Yine yanlış yönlendirme ile ayni zihniyetli kadro geçmişten ders almadan, halkına ve yüce Türk Milletine karşı sorumluluğu idrak etmeden veya onları umursamadan, bile bile sayım yapılmadan seçime halkı soktu, netice utanç verici, ama komutanlar yine muzaffer ve bütün suç halkta, halkında. Her tarafa ateş yağıyor, hilenin, oynanan oyunun haddi hesabı yok, sen Kerkük’te dahi gerekli hazırlığı yapmadan, tarih önünde hem kendini, hem toplumunu ve de en önemlisi de toprağını kayıp et, bilerek ettir, ecdadının yattığı toprağına ortak bul ve bu ortaklığı da hoş görüp, mazeretler ileri sürerek kabul et, ondan sonra da benim politikam var, o da IRAK’ın BÜTÜNLÜĞÜNÜ KORUMAKTIR de, ya Türkmenlerin bütünlüğü, birliği, siyasî gelecekleri ne olacak? Ankara’dan ve Kerkük’ten yükselen seslere, Türkmenleri temsil eden onlardır, bizleriz diyenlere bir çift sözümüz olacak: Türkmenlerin, Kerkük’ün, Telafer’in ve Erbil’de bazı merkezlerin KDP’ye devredilmesine ne buyurulur, son duruma ne dersiniz?
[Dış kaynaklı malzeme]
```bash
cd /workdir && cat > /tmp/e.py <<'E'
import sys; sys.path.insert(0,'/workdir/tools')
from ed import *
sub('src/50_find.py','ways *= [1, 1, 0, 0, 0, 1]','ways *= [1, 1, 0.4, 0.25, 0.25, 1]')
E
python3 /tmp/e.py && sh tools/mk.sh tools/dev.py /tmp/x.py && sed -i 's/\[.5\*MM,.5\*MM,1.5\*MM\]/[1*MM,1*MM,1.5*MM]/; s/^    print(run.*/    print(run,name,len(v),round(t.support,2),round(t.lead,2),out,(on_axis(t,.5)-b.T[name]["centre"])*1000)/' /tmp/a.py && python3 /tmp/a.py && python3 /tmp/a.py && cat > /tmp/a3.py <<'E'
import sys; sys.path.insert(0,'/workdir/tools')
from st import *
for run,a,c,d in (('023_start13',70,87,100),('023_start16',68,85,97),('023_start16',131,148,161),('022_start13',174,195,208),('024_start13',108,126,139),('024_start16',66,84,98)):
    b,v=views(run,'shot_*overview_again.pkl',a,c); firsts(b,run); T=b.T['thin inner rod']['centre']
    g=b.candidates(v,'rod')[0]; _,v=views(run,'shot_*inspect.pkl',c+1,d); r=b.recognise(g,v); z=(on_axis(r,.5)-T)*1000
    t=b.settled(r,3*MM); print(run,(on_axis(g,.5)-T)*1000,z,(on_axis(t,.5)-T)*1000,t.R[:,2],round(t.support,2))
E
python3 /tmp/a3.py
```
Seçim sonuçları sahada olan siyasî kuruluşların alenen bir hezimetidir, sorgulanması gerekli, Telafer’den yükselen feryat sesleri bunun açık bir göstergesidir, Hanekin ve Kızlarbat halkı Türkmeneli TV’de, ilk olarak sizleri görmekteyiz (22.05.2005), bugüne kadar hiçbir kuruluş buraya gelmedi, bizlere kimse birşey anlatmadı, biz Türk’üz, ne olursa olsun Türk olarak kalacağız ve bunu bir Türkmen hanımının ifade etmesi çok anlamlıdır. Peki eğer bir Türkmen politikası olsaydı, bu yörelere şimdiye kadar gidilmez miydi? Seçim ve diğer etkinlikler için niye alt yapı hazırlanmadı? Hazırlanmazdı, çünkü Kerkük’te bile 2000 akıncının yerinde yeller eserken Hanekin’de, Telafer’de sen halkını ve SEÇİM SANDIKLARINI nasıl koruyacaksın? Kerkük’te bunu sağlayabildin mi?

Telafer yanıyor, birkaç ay sonra seçim veya sayım yapılırsa, Türkmenlerin lehine sonuç almak zordur, Kerkük’te Kürtler iyiden iyiye şehre ve çevresine hâkim olmaya çalışırlarken, Türkmenler başaramadıkları KURULTAY’ı başarmaya çalışıyorlar.

Temenni edelim ki, “22.05.2005 akşam saatlerinde Korya ve Büyükpazar’da, Kürt Binbaşı Abdulla Asker’in halka saldırıları, dövmeleri, dükkânları tahrip etmeleri bir katliama dönüşmesin.

Türkmenler bugüne kadar millî çıkarları doğrultusunda, TÜRK KİMLİĞİNİ ilk plânda tutarak, plân, program ve hedef saptamalıdırlar, bundan sonra, tez elden Telafer’den Bedre’ye kadar ORTAKLIK KABUL ETMEDEN, Türkmeneli toprağını korumak için, Anavatan Türkiye’nin Türk millî çıkarları ön plânda tutularak, var güçleri ile, o parti bu parti demeden birleşip çalışmaya bir an önce başlamalıdır. Savaş kayıp edildi AMA TÜRK MİLLETİ YENİLMEDİ, TÜRKMENLER AYAKTADIR, AYAKTA DURMAYA, KANLARININ SON DAMLASINA KADAR DEVAM EDECEKLERDİR, ETMEK ZORUNDADIRLAR.